Professor Raina MacIntyre, a professor of global biosecurity at the Kirby Institute, said it’s time Australian policy makers started looking to new, rapid treatments to help GPs tackle COVID-19 complications at a community level. She said “it is disappointing” it’s taken this long. 

“Simple, proven, available measures like the asthma preventer inhaler, budesonide, may prevent severe complications, but there are no guidelines for community treatment. There are two effective antivirals which can reduce hospitalisation rates and one is widely prescribed in other countries, but access is severely restricted here,” MacIntyre said. 

“Living with COVID also brings with it a responsibility to provide access to effective treatments. We will regret not doing so, with a massive burden of chronic illness that will follow, much of which, along with deaths, could be averted by early use of antivirals and other treatments.”


Beyond treatment, the experts at OzSAGE said the federal government needs to begin thinking more critically about what “living with COVID” actually means in Australia, because at this rate, it has “failed”. An early strategy that state and federal governments could look to adopt is retrofitting public spaces and schools with better ventilation and filtration. 

That could mean offering grants to improve ventilation infrastructure—in the same way that the Victorian state government did with its small business ventilation program—and even just legislating standards for safe indoor air quality through filtration. Associate Professor Robyn Schofield, the associate dean of environment and sustainability at the University of Melbourne, said it would offer immediate relief to all sorts of issues. 

“There are so many co-benefits to improving and paying attention to indoor air quality including increases in productivity and cognitive function and decision making ability, and a reduction in absenteeism,” Schofield said. 
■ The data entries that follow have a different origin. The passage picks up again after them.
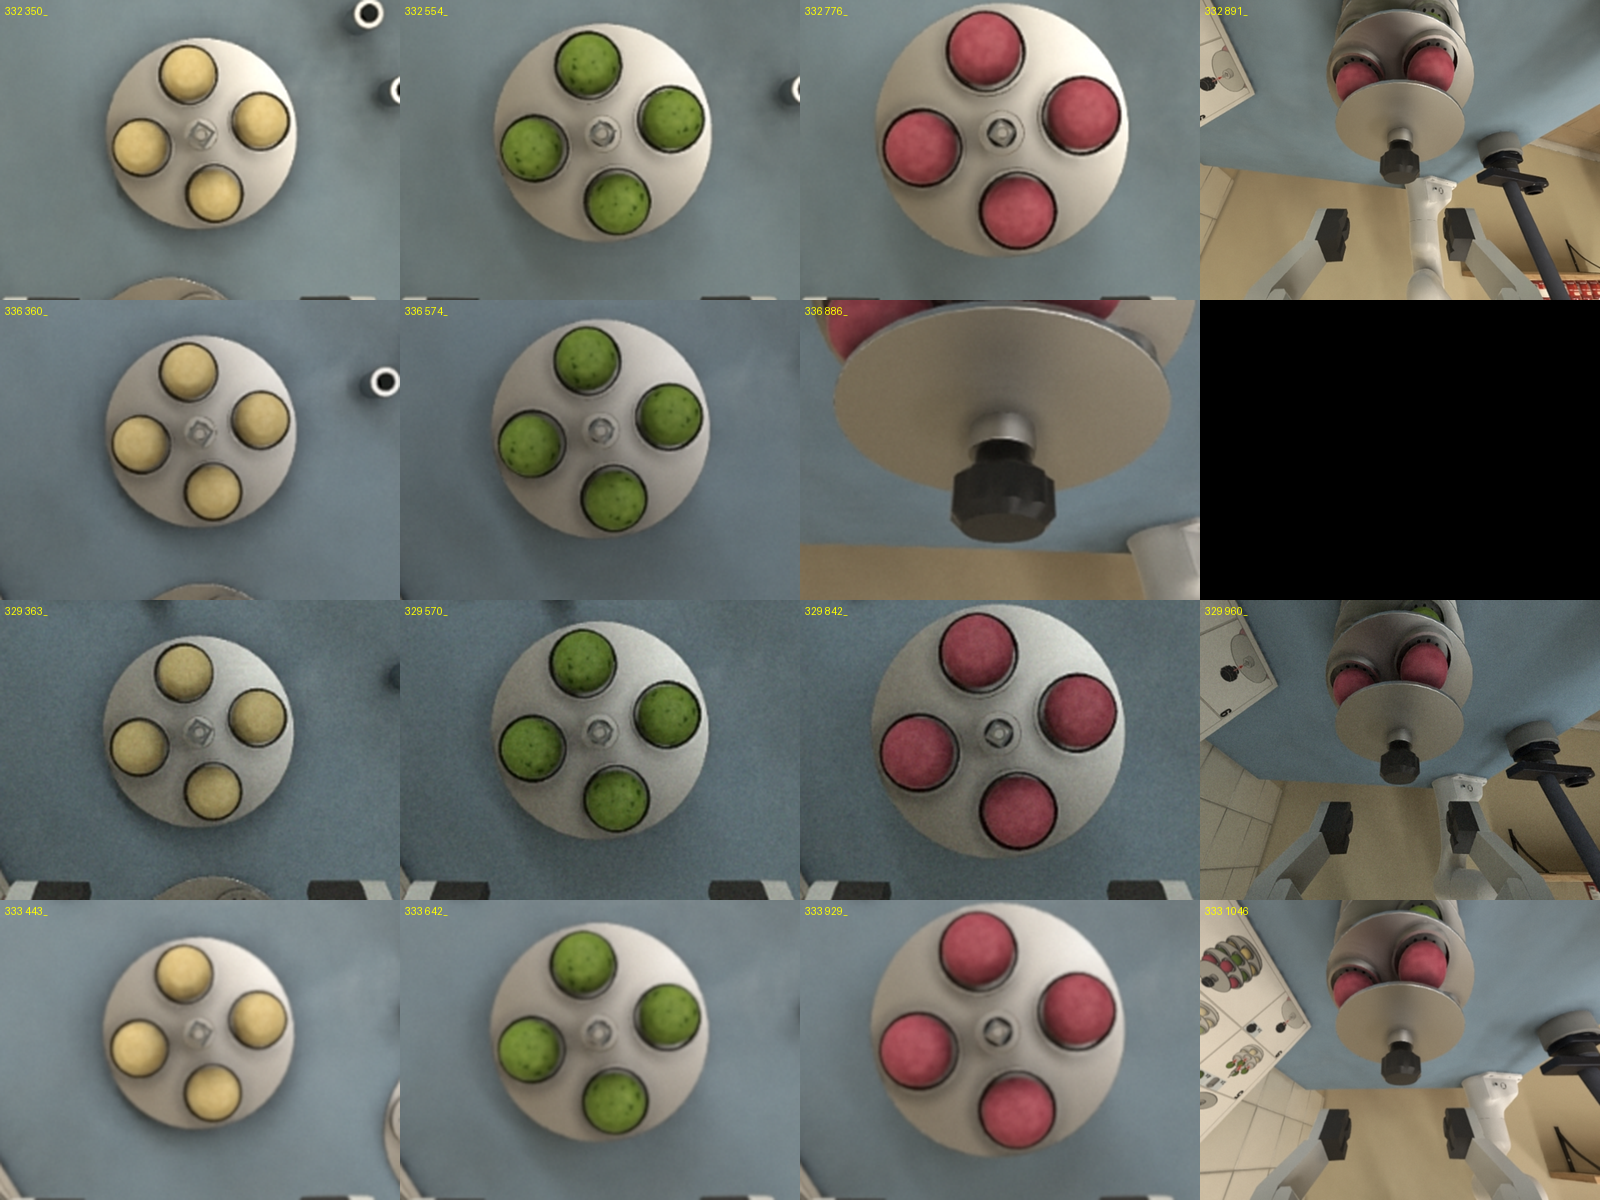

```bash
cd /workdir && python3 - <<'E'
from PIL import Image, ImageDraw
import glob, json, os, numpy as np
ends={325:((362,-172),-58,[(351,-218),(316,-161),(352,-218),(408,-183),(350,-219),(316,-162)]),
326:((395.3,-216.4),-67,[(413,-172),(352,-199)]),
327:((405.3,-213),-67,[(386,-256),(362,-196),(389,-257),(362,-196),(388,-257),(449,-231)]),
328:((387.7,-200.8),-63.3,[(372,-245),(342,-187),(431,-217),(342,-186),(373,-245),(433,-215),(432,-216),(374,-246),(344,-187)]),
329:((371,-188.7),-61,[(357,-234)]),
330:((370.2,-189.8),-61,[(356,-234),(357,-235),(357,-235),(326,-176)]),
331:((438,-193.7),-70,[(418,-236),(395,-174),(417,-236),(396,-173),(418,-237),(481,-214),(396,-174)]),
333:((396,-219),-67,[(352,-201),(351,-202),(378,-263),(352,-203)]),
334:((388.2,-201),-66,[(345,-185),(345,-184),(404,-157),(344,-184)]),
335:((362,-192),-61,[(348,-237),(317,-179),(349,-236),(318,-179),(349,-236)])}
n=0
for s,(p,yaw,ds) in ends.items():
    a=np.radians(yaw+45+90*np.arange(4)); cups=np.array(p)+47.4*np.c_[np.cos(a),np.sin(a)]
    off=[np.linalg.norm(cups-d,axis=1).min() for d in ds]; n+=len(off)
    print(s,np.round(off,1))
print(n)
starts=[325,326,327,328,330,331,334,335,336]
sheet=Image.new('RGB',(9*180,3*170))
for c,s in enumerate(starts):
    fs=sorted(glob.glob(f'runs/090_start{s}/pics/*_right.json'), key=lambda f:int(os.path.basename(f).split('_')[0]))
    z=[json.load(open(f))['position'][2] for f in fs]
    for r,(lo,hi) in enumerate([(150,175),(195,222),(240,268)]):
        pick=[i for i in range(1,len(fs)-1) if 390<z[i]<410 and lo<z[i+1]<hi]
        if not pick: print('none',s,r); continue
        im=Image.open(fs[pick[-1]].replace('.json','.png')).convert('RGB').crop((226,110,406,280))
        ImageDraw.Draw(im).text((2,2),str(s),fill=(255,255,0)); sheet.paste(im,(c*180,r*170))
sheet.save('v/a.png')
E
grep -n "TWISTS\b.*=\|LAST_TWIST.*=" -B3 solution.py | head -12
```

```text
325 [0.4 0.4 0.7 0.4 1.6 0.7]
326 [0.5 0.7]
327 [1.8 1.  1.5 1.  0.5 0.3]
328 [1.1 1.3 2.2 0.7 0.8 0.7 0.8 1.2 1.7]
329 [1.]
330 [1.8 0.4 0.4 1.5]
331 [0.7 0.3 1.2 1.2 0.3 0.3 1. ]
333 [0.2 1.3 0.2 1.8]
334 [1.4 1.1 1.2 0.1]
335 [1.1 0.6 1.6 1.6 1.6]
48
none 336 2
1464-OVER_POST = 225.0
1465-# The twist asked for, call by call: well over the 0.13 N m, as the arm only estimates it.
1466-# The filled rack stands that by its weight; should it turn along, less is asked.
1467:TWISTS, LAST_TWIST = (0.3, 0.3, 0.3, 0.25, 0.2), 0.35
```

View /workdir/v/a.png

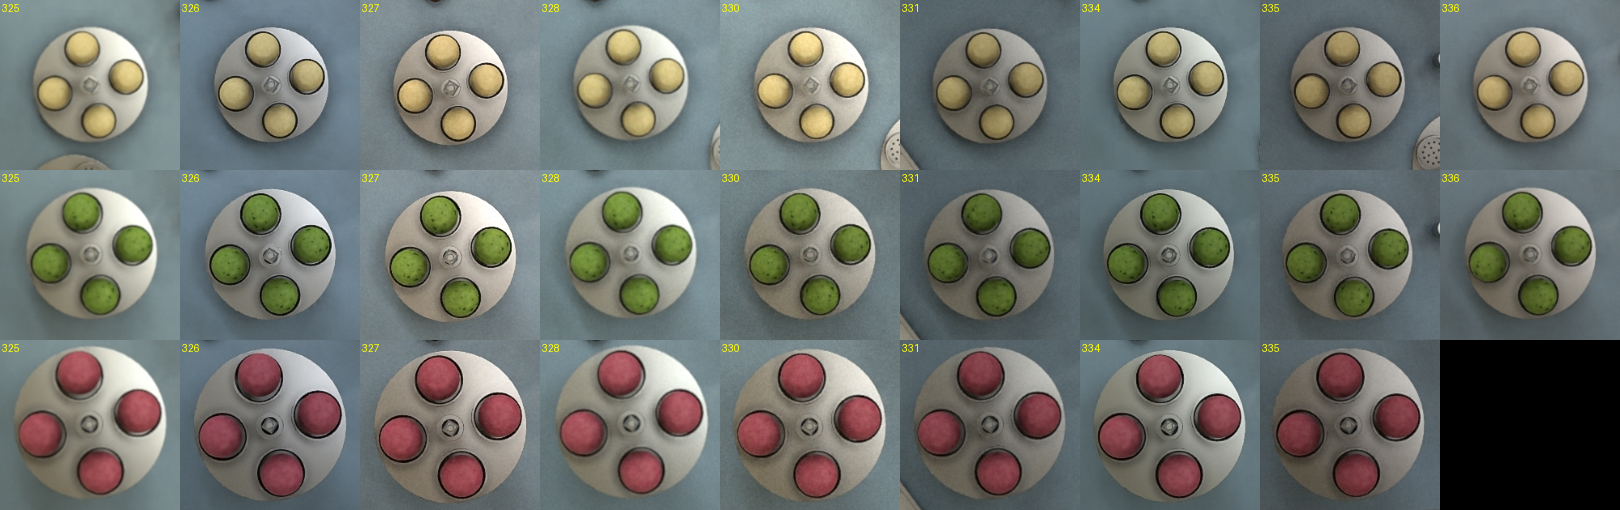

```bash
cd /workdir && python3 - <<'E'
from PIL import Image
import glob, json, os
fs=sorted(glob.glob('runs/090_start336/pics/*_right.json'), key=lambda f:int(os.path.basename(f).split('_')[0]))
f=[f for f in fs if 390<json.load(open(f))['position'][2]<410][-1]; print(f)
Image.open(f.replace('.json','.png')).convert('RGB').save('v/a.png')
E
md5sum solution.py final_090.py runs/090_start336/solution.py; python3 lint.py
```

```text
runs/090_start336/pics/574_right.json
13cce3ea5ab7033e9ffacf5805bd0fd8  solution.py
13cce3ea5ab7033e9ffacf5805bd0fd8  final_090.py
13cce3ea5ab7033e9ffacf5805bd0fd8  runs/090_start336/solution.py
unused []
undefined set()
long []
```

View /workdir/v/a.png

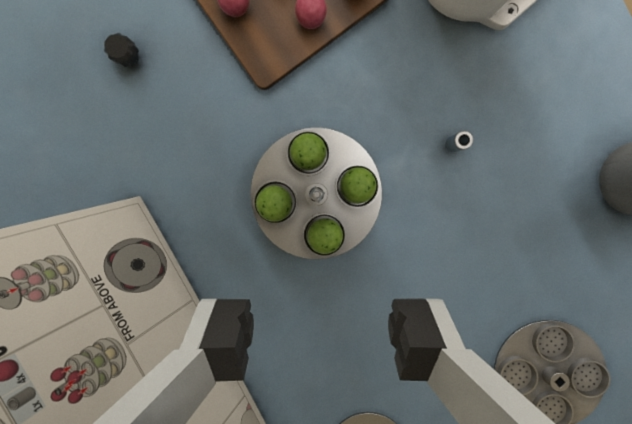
“Pre-pandemic, the cost of poor indoor air was estimated for Australia to be at $12 billiion per year—I think we are only now appreciating that this is a significant underestimate when our indoor spaces are challenged with a pandemic,” she said. 


What has so far been left out of Australia’s political discussion of COVID-19, though, is how the nation plans to tackle the surging number of people who are likely to suffer the debilitating, long-term effects of “long COVID”. 

According to the World Health Organisation, long COVID is defined as a post-COVID-19 condition suffered by someone who has in the past been infected with coronavirus, before going on to suffer symptoms like fatigue, shortness of breath, brain fog, and any number of other symptoms for a minimum of two months after first being infected. 

At this stage, there isn’t any explanation for it. In Australia, there isn’t much discussion of it, either. 

In the lead up to election day, Australian Medical Association president Dr Omar Khorshid warned that it might only be a matter of time before hospital clinics and GPs become overwhelmed with patients presenting with the condition and that now is the time to upskill them. 

“We need the system to provide services, and the next government won’t be able to ignore long COVID,” Dr Khorshid said.